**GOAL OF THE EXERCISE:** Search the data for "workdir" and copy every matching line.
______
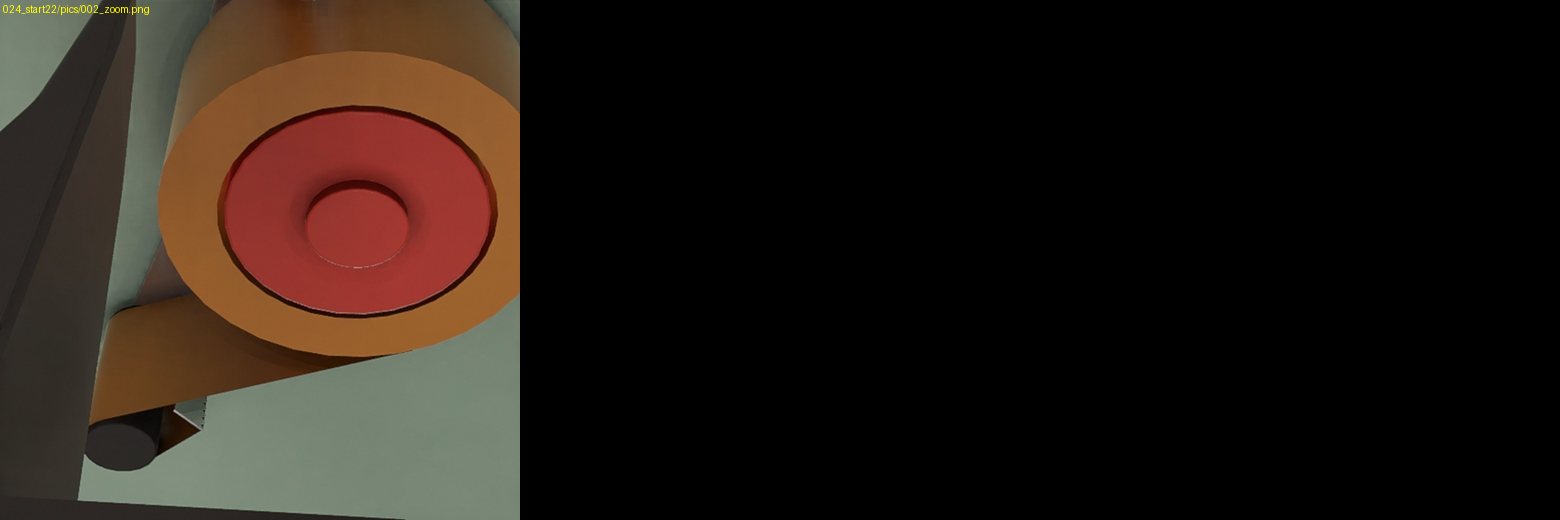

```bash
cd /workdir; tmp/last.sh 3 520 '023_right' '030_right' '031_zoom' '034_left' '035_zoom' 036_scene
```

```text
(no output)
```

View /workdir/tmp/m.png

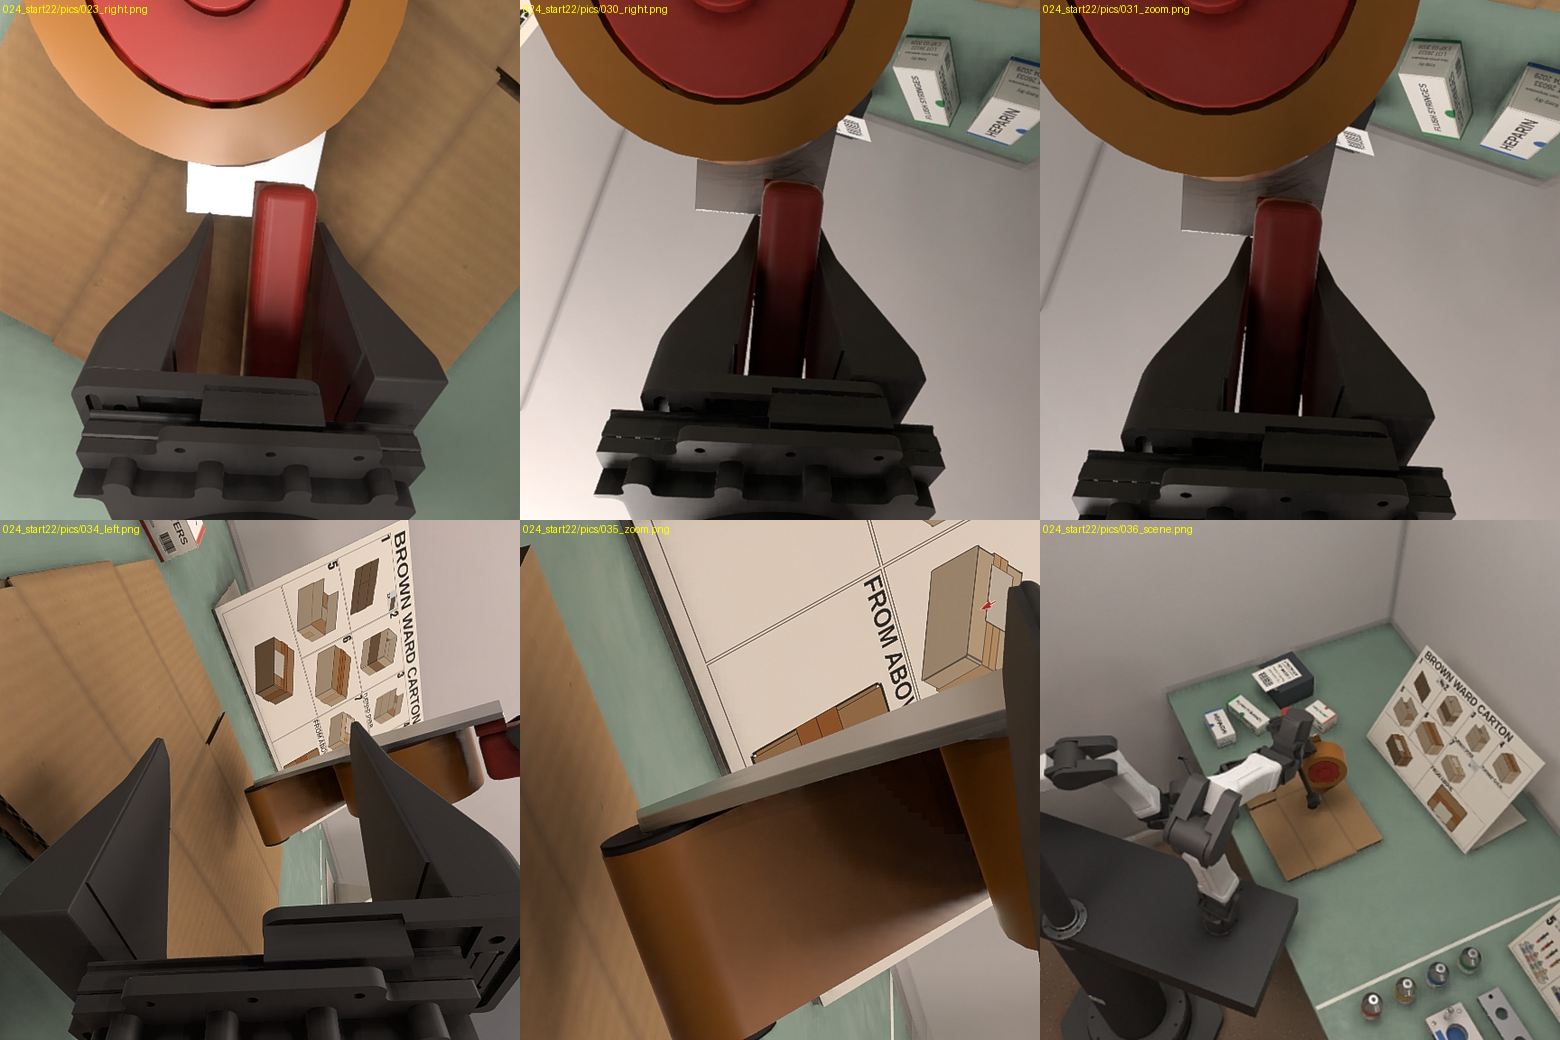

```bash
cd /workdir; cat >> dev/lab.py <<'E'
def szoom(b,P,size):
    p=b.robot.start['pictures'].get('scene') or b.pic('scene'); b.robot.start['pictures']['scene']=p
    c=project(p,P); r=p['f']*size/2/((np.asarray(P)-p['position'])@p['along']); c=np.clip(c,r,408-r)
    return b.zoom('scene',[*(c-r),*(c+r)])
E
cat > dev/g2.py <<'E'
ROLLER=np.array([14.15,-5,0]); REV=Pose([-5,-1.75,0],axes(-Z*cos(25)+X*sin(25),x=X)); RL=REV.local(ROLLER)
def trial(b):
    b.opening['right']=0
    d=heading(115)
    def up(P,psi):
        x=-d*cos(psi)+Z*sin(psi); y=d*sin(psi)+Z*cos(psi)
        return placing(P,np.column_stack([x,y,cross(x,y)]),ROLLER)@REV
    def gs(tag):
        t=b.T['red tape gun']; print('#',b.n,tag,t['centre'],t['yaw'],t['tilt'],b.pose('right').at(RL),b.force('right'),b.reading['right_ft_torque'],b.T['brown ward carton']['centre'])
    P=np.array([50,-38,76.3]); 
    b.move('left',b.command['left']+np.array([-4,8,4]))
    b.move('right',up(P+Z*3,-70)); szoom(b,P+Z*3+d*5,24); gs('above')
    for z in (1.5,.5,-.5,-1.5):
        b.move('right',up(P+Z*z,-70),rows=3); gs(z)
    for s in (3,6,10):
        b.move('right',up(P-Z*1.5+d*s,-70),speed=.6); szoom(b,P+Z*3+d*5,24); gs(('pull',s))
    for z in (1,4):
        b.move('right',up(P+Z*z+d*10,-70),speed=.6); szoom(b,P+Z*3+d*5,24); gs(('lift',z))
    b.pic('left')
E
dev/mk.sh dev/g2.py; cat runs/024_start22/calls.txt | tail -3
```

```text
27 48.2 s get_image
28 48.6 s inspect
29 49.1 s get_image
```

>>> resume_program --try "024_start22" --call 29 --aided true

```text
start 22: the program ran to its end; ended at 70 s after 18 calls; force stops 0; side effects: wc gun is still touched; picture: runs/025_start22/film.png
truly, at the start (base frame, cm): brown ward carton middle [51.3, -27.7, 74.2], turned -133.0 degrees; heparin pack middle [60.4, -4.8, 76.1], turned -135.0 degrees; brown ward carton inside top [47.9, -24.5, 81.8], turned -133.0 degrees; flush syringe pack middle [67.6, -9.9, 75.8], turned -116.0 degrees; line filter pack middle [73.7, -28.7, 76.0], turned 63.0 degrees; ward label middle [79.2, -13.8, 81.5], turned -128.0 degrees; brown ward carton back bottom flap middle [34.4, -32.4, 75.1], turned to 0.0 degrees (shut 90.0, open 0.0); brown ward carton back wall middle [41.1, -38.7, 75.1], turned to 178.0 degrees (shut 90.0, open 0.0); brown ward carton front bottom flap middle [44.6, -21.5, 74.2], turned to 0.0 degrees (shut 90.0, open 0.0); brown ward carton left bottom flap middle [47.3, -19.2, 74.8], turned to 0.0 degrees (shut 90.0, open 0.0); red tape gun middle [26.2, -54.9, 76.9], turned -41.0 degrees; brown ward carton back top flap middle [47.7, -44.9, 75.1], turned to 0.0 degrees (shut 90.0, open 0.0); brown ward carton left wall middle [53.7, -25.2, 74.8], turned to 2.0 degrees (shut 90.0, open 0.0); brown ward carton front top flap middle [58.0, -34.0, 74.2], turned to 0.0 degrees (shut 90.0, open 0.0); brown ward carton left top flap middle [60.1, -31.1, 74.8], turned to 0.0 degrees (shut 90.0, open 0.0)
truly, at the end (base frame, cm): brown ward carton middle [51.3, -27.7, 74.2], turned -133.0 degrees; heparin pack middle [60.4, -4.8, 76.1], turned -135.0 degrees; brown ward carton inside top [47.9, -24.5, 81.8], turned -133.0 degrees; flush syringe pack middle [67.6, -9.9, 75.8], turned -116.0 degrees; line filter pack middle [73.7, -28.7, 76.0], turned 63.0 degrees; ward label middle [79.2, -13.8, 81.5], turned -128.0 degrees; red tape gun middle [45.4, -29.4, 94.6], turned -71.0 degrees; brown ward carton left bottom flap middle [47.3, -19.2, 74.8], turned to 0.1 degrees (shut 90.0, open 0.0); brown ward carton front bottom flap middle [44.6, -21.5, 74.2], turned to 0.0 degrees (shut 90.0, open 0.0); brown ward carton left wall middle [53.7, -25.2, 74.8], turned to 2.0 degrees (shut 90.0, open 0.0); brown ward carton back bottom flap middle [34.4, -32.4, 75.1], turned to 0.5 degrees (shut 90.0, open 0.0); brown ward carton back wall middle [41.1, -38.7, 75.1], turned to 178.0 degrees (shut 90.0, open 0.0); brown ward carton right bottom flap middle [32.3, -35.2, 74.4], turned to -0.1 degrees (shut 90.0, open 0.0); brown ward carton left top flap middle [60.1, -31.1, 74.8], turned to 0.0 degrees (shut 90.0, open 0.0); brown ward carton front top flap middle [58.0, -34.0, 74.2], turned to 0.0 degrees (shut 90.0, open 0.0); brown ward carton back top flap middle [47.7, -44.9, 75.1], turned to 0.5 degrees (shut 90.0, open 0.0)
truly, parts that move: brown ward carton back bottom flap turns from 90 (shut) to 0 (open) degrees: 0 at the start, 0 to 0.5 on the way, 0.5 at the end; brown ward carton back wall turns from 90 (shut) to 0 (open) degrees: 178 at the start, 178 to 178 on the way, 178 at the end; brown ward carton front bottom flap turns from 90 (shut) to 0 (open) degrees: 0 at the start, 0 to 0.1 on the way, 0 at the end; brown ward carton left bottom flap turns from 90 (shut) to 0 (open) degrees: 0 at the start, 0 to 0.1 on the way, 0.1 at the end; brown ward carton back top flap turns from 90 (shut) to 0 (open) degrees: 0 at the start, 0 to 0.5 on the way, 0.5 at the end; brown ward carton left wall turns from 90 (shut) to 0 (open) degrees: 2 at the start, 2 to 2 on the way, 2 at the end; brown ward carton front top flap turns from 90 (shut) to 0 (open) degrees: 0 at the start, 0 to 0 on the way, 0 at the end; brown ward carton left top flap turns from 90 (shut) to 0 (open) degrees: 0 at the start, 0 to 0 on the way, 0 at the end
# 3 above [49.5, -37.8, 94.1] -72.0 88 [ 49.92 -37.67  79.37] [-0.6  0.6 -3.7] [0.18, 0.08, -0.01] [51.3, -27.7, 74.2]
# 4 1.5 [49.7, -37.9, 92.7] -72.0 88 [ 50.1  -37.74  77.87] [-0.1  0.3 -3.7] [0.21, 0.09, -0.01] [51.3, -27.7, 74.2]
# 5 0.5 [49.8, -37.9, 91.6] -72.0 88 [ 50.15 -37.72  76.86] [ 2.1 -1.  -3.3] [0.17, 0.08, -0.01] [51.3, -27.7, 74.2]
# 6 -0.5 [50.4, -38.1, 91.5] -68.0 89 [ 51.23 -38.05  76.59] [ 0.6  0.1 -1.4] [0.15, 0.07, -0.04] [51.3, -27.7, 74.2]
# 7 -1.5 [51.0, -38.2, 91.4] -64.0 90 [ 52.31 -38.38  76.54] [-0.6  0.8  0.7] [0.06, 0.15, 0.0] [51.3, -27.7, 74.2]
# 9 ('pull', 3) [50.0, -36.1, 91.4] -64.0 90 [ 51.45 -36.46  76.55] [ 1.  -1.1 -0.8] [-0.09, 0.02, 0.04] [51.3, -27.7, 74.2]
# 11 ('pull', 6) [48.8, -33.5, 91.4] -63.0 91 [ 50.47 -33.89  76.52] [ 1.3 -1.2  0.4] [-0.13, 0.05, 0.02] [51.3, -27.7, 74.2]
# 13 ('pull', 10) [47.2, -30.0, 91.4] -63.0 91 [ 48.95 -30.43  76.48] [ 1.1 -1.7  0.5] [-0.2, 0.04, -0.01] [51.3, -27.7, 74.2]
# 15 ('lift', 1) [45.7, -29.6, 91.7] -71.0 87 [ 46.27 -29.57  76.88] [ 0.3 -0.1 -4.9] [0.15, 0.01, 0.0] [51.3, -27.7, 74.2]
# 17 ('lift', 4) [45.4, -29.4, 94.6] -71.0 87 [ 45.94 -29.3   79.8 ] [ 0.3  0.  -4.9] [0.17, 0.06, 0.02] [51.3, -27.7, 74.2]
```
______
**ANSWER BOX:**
cd /workdir; tmp/last.sh 3 520 '023_right' '030_right' '031_zoom' '034_left' '035_zoom' 036_scene
View /workdir/tmp/m.png
cd /workdir; cat >> dev/lab.py <<'E'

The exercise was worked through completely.